Ennoia (2002)
Ennoia
by Monika Weiss
This text was published in 2004 in Monika Weiss: Vessels, Chelsea Art Museum, New York with support from Polish Cultural Institute New York, Diapason Gallery, and Experimental Intermedia Foundation.
From Greek “concept” and “thought in mind”, Ennoia was inspired by my reading of Gnostic texts. It is the edge of light that collapsed into this world, into flesh.
Curled-up inside the vessel’s interior shape I lie almost motionless. The vessel is shaped like an octagonal chalice, reminiscent of a medieval baptismal font and filled with water. During the several-hour performance, I move slowly along the inner walls of the vessel. From time to time I emerge from and submerge into the water. Sounds of the immersion are picked up by underwater microphones installed in the basin. I repeat the performance on several different days during the time of the installation.
Suspended perpendicularly to the basin from the ceiling a video camera films my figure immersed in water. This “bird’s eye” view is projected onto the wall just beyond the basin, translating the view from above to a flat, painterly representation. A reflection of that projection can be noticed on the surface of water. At times I look directly at the camera’s lens, and the viewer may see my gaze in the projected image. The image itself is composed of live and pre-recorded forage, creating a visual tension between the presence of my body and the virtual depiction of an earlier act of immersion. As I remain in the water-filled vessel, the uninterrupted video projection (the image of my immersed body) appears more real than my live body.

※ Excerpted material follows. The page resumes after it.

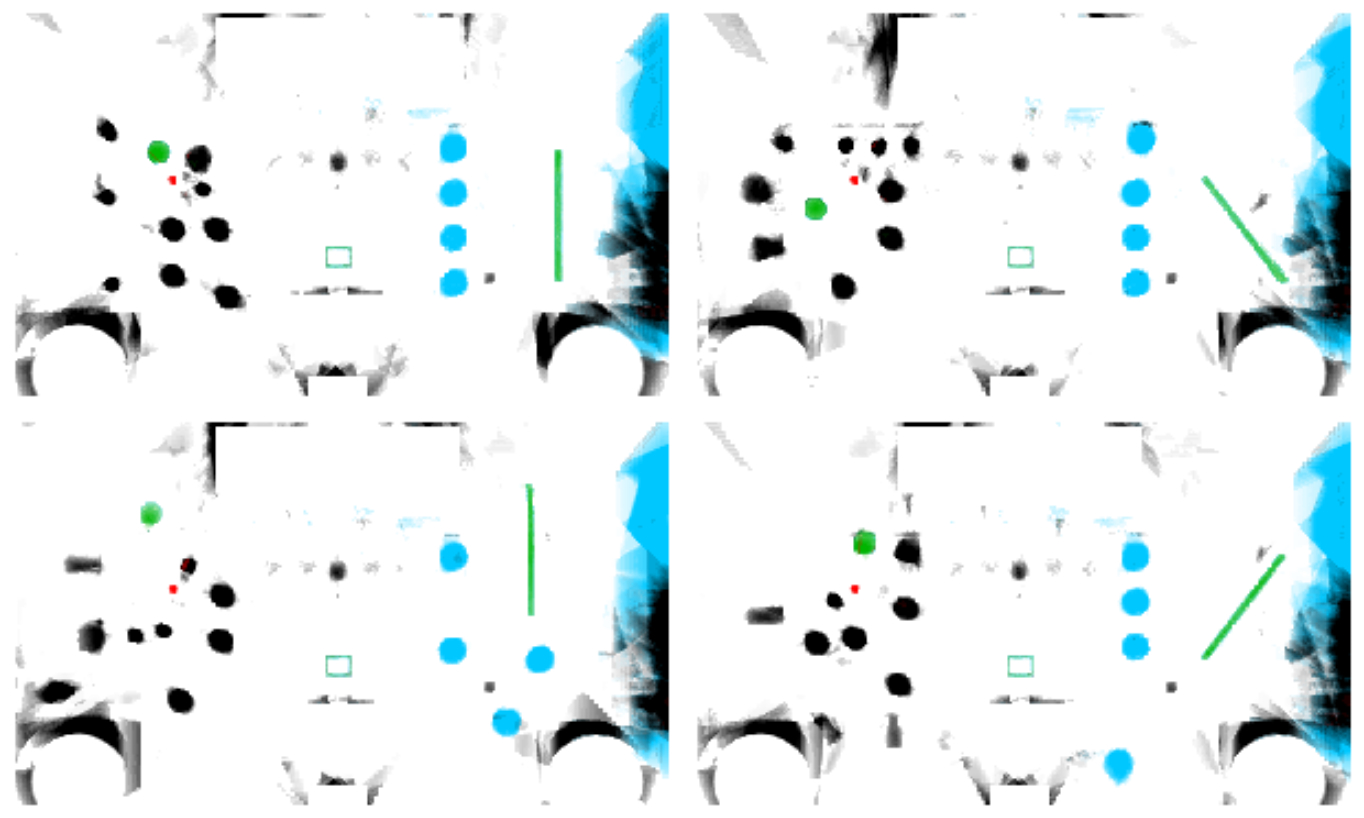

Through the long-term immersion –the symbolic transgressing of the boundaries of body – Ennoia creates a site of undefined ritual, in which the viewer can symbolically immerse herself or himself. At the same time the boundaries between the action/sculpture and the viewer are impenetrable. The relationship of body and vessel, which contains both body and water, seems hermetic. I remain silent, almost absent despite enormous focus. My body is naked, anonymous, in a semi-permanent state of duration, deprived of attributes, as if generic. It is a body of an adult woman yet curled up in a position calling to mind the non-gendered vulnerability of a child.
In 1996 I encountered an octagonal medieval baptismal font in a Polish church in Wrocław, which inspired a series of sculptures, installations, and performances. Koiman (1998) included a baptismal from cast-concrete, overflowing continuously with eighty gallons of recycled, used motor oil, creating a river of oil on the floor that reflected a video projection on its surface. In 2001 I began a series of performative installations that included a similarly sculpted font with water and my own body.